Attached to a 'comparative' approach, carelessly and crudely employed, are dangers of an insidious kind. These include, firstly, the positing of general 'lessons' from individual 'success' stories where no such general lesson exists; and, secondly, the extraction of a 'model' from apparent success which ignores critical features of the relevant experience. The specific country approach, carefully pursued, should permit one to guard against such practice. It is an attempt to take account of these dangers, in the context of agrarian transformation in Asia, that has prompted this paper. If any conclusions that emerge are more cautionary than they are possessed of any startling new insight, that, nevertheless, may be salutary.

The Agrarian Question and Agrarian Transitions

(a) Economic Backwardness, the Agrarian Question, and a Broadening of Meaning.
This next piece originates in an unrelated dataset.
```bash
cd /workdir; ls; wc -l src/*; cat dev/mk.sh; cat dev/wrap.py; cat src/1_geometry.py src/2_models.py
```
Of all the issues which a political economy of poor countries must confront, perhaps the most important, the most challenging, and the least tractable, is the agrarian question. A central distinguishing characteristic of economic backwardness is an unresolved agrarian question. This unites the poor countries of Asia, Africa and Latin America, whatever the broad means—be they capitalism, socialism, or populism—by which a passage away from economic backwardness is sought. The general notion of an agrarian question has relevance to the whole spectrum of poor countries, although its particular meaning will vary with the broad meant of escape from economic backwardness which is chosen.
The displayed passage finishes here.